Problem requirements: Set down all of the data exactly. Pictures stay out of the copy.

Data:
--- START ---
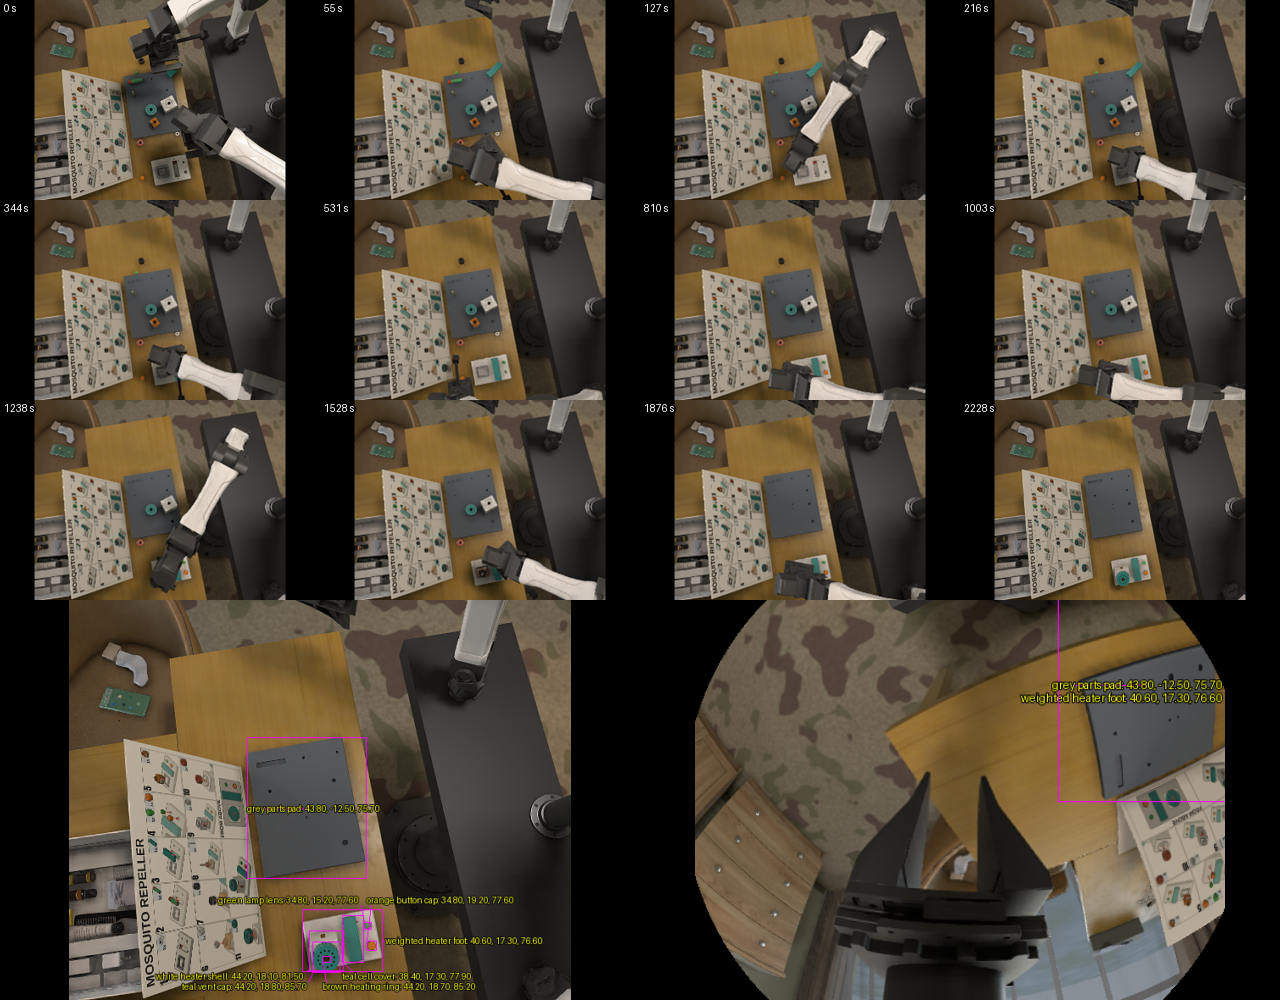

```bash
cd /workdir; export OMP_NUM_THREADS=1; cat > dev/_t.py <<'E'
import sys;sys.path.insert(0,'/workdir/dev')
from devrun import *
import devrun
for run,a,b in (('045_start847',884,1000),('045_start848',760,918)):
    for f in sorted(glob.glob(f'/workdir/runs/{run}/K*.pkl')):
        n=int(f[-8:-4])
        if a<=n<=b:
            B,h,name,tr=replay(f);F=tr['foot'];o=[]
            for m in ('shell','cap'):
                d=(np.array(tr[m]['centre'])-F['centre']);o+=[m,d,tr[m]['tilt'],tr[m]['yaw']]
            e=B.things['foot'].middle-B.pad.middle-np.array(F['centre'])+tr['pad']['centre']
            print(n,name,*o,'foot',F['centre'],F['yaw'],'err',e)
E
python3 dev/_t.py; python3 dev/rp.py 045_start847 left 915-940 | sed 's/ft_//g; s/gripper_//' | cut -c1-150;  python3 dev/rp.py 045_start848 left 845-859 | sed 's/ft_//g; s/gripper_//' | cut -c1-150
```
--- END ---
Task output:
```bash
cd /workdir; export OMP_NUM_THREADS=1; cat > dev/_t.py <<'E'
import sys;sys.path.insert(0,'/workdir/dev')
from devrun import *
import devrun
for run,a,b in (('045_start847',884,1000),('045_start848',760,918)):
    for f in sorted(glob.glob(f'/workdir/runs/{run}/K*.pkl')):
        n=int(f[-8:-4])
        if a<=n<=b:
            B,h,name,tr=replay(f);F=tr['foot'];o=[]
            for m in ('shell','cap'):
                d=(np.array(tr[m]['centre'])-F['centre']);o+=[m,d,tr[m]['tilt'],tr[m]['yaw']]
            e=B.things['foot'].middle-B.pad.middle-np.array(F['centre'])+tr['pad']['centre']
            print(n,name,*o,'foot',F['centre'],F['yaw'],'err',e)
E
python3 dev/_t.py; python3 dev/rp.py 045_start847 left 915-940 | sed 's/ft_//g; s/gripper_//' | cut -c1-150;  python3 dev/rp.py 045_start848 left 845-859 | sed 's/ft_//g; s/gripper_//' | cut -c1-150
```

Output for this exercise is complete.